The research paper presents the results of the author's Ph.D. thesis, which is currently in its final stages of production and will be officially submitted in June 2017. Its main research objective is to explain the contrasting prominence of the firearm control issue in the political agendas of Brazil and Uruguay during the last decade, as well as the differing policy decisions that followed. Namely, the approval of the 'Disarmament Statute' in Brazil in 2003 and the 'Firearm Law' in Uruguay in 2014.
To explain these phenomena, we resort to public policy theories concerning policy formation, a term that condenses three aspects of the policy process: agenda-setting, the development of alternatives and policy decision making. Applied is John Kingdon’s (2014/1995) Multiple Streams Framework (MSF), because of its capacity to analyze the dynamics surrounding agenda-setting, policy change and variation. However, we go beyond the original framework and adopt a major recent modification proposed by Zohlnhöfer, Herweg, and Huß (2016), which introduces a second coupling process to the framework. Their suitability is assessed with the help of empirical evidence from different qualitative explanatory sources. Among others, the study of legislative documents, academic literature and media reports, as well as the conduction of in situ interviews with protagonists of the specific policy processes.
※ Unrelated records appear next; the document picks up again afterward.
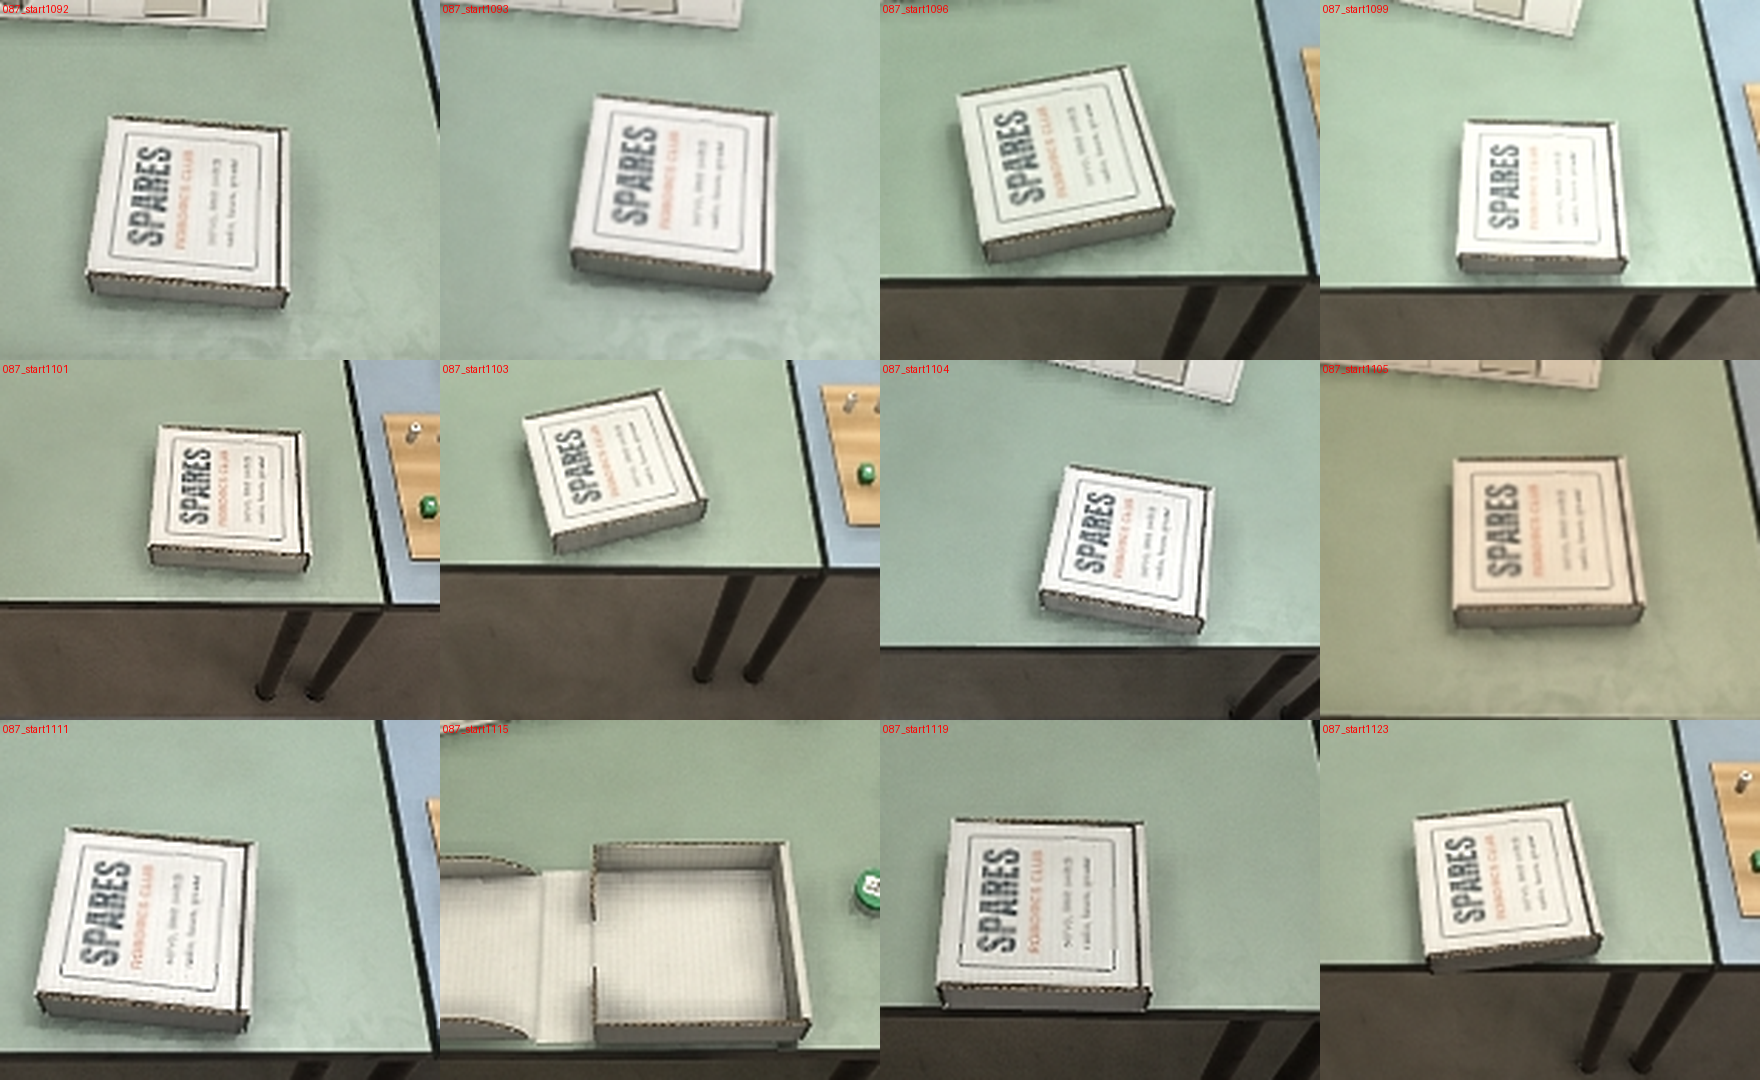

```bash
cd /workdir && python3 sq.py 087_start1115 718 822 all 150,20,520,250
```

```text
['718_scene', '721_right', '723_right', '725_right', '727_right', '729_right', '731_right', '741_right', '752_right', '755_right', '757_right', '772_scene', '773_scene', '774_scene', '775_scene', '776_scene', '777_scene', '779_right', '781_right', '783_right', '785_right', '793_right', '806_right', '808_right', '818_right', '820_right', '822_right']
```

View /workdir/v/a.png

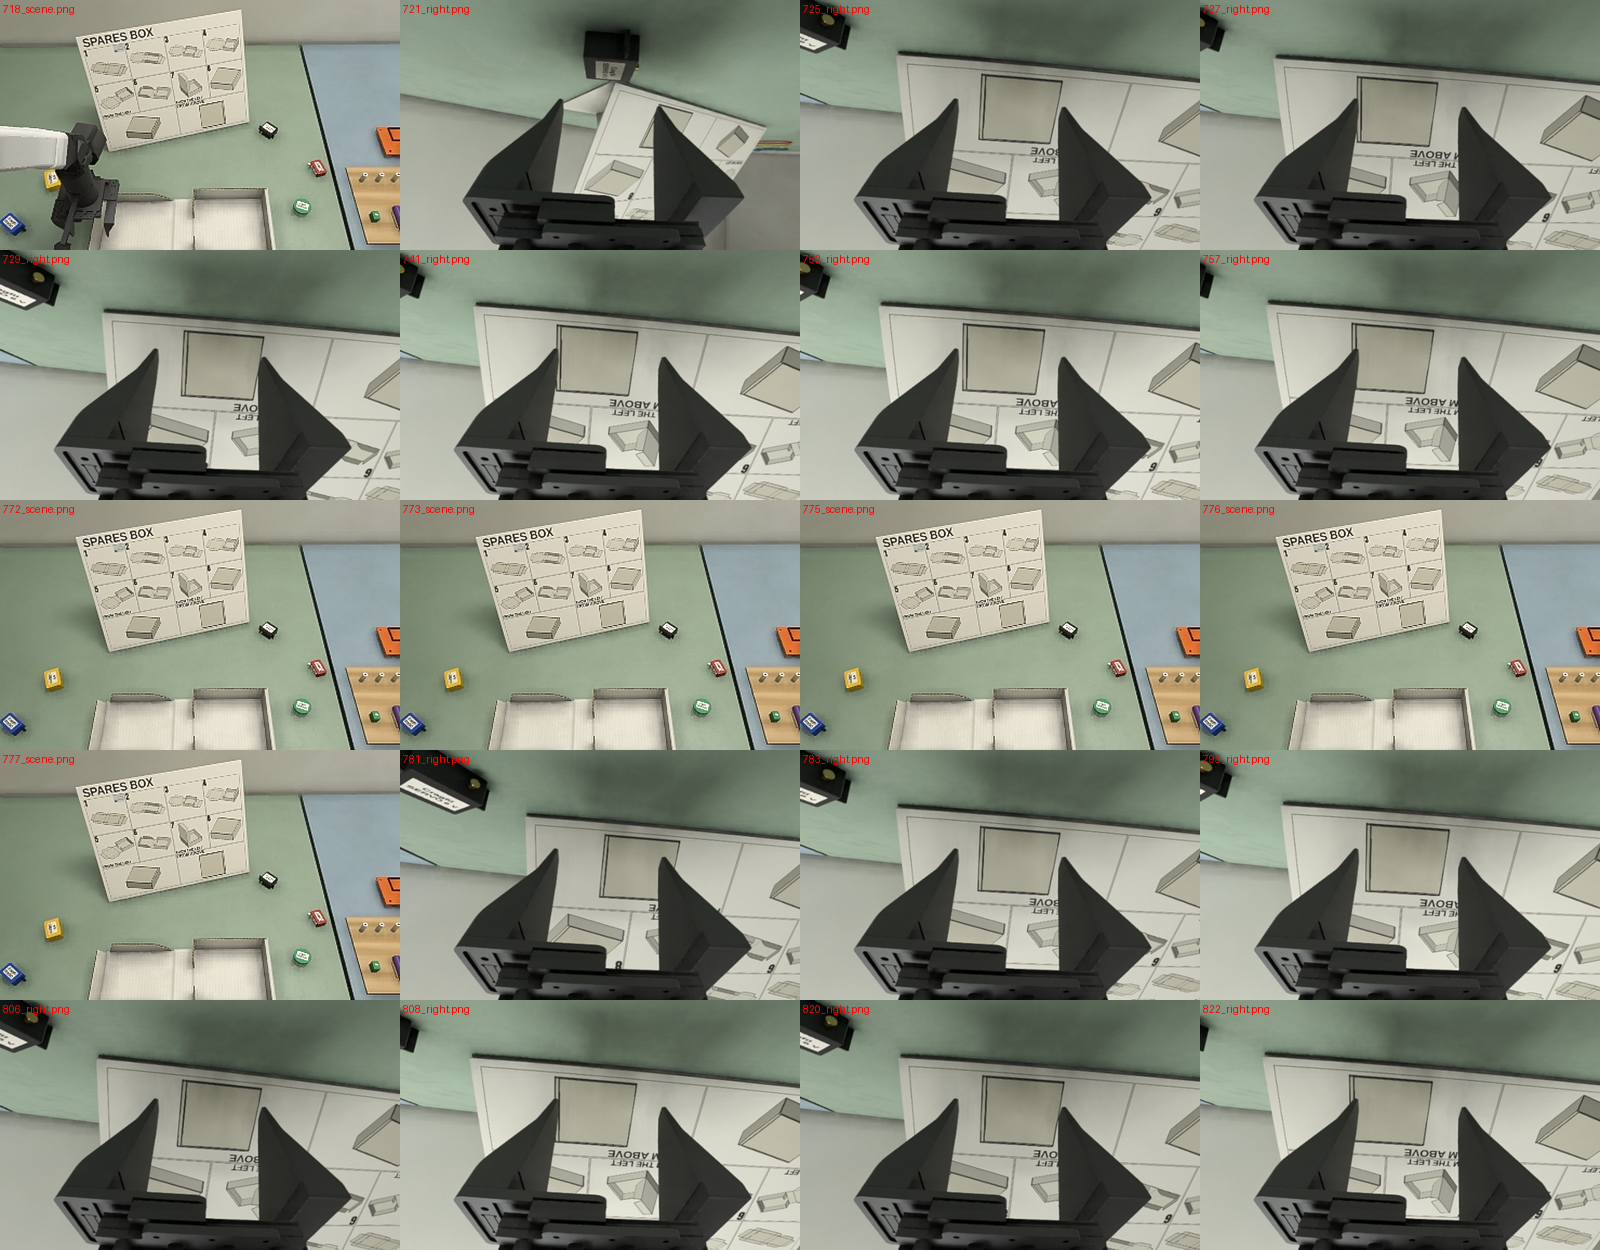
Inasmuch as the MSF and the proposed extension were developed with Western democracies in mind, their explanatory capacity might not be the same in different regions. Thus, our second research objective is the further development of the MSF and the public policy research agenda in Latin America. Because the study of policy formation in the region is recent and relatively limited, we aim to make an original contribution to the empirical verification of the MSF in Latin America and developing countries. The challenges and complications that arouse during the analysis will allow us to devise adjustments to the MSF and its extension, and to further its theoretical development, while deepening our understanding of the policy formation process in Latin America.
Bibliography:
● Kingdon JW (2014) Agendas, Alternatives, and Public Policy. 2nd ed. Crawfordsville: Pearson Education Limited.
● Zohlnhöfer R, Herweg N and Huß C (2016) Bringing Formal Political Institutions into the Multiple Streams Framework: An
Analytical Proposal for Comparative Policy Analysis. Journal of Comparative Policy Analysis: Research and Practice 18(3): 243–256.